Я взвешивал все «за» и «против» как человек, делающий выбор между сочным бифштексом, за которым следует десерт, и пустым луковым супом, но зато с бокалом хорошего вина. Выбор зависел от обстоятельств и состояния выбирающего.
Если кто-то приводил убедительные аргументы в пользу Кьеркегора и его сатиры, я всегда начинал защищать Грундтвига, который, на мой взгляд, обладал более высокими человеческими достоинствами и вел более праведный образ жизни.

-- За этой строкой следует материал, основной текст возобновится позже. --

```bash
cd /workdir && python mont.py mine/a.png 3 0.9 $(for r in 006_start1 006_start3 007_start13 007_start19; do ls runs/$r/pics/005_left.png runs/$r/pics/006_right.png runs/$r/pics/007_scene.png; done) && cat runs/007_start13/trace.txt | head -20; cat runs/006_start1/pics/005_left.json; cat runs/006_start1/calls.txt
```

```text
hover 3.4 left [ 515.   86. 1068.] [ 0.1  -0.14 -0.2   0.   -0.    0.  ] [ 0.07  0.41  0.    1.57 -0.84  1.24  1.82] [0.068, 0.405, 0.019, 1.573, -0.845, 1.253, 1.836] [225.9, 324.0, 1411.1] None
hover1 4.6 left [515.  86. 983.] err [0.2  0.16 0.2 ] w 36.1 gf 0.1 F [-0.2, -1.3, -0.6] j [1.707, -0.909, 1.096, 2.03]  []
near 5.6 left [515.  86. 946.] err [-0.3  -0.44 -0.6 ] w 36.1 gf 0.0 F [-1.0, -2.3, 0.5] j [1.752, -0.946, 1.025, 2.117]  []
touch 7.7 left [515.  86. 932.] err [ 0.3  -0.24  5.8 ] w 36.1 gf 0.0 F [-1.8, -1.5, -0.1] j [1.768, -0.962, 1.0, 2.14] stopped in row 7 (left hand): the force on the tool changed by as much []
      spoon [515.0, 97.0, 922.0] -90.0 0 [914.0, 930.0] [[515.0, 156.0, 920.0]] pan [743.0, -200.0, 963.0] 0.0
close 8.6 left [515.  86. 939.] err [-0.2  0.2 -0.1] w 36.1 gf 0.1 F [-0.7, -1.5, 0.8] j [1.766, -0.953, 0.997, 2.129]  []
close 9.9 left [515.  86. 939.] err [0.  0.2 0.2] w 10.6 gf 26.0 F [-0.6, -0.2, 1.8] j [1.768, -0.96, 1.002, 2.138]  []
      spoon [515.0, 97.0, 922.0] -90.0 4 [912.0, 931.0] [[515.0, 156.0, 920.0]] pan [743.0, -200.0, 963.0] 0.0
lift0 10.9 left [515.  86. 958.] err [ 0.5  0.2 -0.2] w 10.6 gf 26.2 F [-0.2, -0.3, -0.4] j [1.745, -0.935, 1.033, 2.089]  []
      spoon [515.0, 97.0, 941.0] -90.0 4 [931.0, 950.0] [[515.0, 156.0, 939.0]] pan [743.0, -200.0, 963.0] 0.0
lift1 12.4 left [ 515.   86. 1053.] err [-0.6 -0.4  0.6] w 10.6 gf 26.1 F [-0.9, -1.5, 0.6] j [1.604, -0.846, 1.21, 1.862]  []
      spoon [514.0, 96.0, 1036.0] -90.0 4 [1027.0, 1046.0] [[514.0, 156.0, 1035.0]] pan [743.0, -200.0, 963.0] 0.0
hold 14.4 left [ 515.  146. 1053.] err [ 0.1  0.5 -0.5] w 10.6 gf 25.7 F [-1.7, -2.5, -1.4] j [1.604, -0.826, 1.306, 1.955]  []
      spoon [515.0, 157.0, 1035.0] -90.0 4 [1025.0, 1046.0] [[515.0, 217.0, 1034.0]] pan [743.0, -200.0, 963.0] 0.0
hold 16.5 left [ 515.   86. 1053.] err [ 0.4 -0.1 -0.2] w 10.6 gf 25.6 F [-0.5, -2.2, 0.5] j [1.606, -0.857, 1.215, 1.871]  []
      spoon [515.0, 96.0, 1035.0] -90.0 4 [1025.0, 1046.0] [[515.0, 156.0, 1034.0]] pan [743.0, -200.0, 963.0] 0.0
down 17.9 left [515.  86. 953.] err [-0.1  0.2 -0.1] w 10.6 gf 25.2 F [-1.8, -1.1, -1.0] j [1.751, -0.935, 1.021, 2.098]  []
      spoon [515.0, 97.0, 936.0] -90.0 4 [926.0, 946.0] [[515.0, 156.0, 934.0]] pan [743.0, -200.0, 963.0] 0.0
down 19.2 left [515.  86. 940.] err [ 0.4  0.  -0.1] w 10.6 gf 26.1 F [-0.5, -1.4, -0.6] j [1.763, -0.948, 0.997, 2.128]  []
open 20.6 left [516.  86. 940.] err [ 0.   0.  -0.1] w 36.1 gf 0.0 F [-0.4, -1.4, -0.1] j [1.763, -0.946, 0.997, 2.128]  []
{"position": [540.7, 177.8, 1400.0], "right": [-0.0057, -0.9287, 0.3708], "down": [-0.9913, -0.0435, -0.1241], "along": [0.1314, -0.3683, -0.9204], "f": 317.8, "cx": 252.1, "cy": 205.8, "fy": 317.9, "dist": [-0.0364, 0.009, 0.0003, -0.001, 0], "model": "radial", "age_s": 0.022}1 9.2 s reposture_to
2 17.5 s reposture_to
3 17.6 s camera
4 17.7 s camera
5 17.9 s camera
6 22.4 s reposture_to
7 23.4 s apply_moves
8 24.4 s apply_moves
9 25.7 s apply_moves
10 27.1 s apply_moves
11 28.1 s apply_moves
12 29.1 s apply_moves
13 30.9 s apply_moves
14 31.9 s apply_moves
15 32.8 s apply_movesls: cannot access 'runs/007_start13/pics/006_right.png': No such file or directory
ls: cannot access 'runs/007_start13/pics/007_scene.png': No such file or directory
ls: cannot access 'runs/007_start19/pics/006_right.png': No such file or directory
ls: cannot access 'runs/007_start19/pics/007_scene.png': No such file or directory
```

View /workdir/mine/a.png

Я проштудировал исследования, статьи и выступления их обоих, но так и не сделал никакого определенного вывода. Я был и остался нейтральным и считал, что они оба могут мне пригодиться. Правда, не совсем понимал, для чего именно.
Но были и такие темы, на которые я любил спорить. Одна из них — чувство вины, и я часто заводил споры на эту тему. Как правило, они кончались тем, что мы углублялись в философию религии.
Другая тема была — женщины. Говорить о женщинах было трудно, потому что студенты любили прихвастнуть и скрывали правду.
Мы с Акселем знали друг о друге все. Но Аксель не спорил на такие темы. Он предпочитал действовать. И уклонялся от разговора.
Я же каждую встречную женщину воспринимал как материализовавшийся дар неба, посланный для того, чтобы обогатить мою фантазию. Я далеко не всегда мечтал обладать какой-то конкретной женщиной. Вовсе нет! Я знал свои возможности. Но мечты мои охватывали и этих женщин. Лучших из них я хранил в своем собрании и извлекал оттуда, когда хотел. Их было немало. Я делил их по цвету волос, полноте и возрасту. В любую минуту я мог вызвать в памяти образ любой из них. Иногда я видел их так явственно, что, если бы они в ту минуту вошли ко мне, я не заметил бы разницы между живой и воображаемой женщиной. Однако чаще они были скрыты неким флером, явно их приукрашавшим. Бывало, что они представлялись мне в непристойном виде. Или же были невинно девственны и пассивны. Все зависело от моего желания.
Иногда я пытался рассказать Акселю о своей коллекции, но он отмахивался от меня.
— Но, Аксель, женщины ко всему относятся иначе! Они совсем не такие, как мужчины! Они способны проникнуть в мысли мужчины, даже если он этого не хочет!
— Нельзя все объяснять только женщинами. Можно подумать, ты влез в их шкуру.
Его слова заставили меня почувствовать себя гермафродитом.
— Может, тебе стоит снова сходить в «переулки»? — хохотнул он. — Там сделал свое дело — и проваливай!
— Я говорю не об этом, — мрачно сказал я. — Между прочим, почему бы тебе самому не сходить туда? Не думаю, чтобы Анна всегда была к твоим услугам.
Мне даже хотелось, чтобы он меня ударил. Но он не ударил, только с презрением смотрел на меня.
— Прости! — сказал я через некоторое время.
Мы брели вдоль прудов, был сильный ветер. Несколько человек катались по льду на коньках. Скользили туда и обратно, как пестрые утки.
— После того как препарировал святыню в анатомическом театре, в «переулки» уже не пойдешь, — сухо заметил Аксель.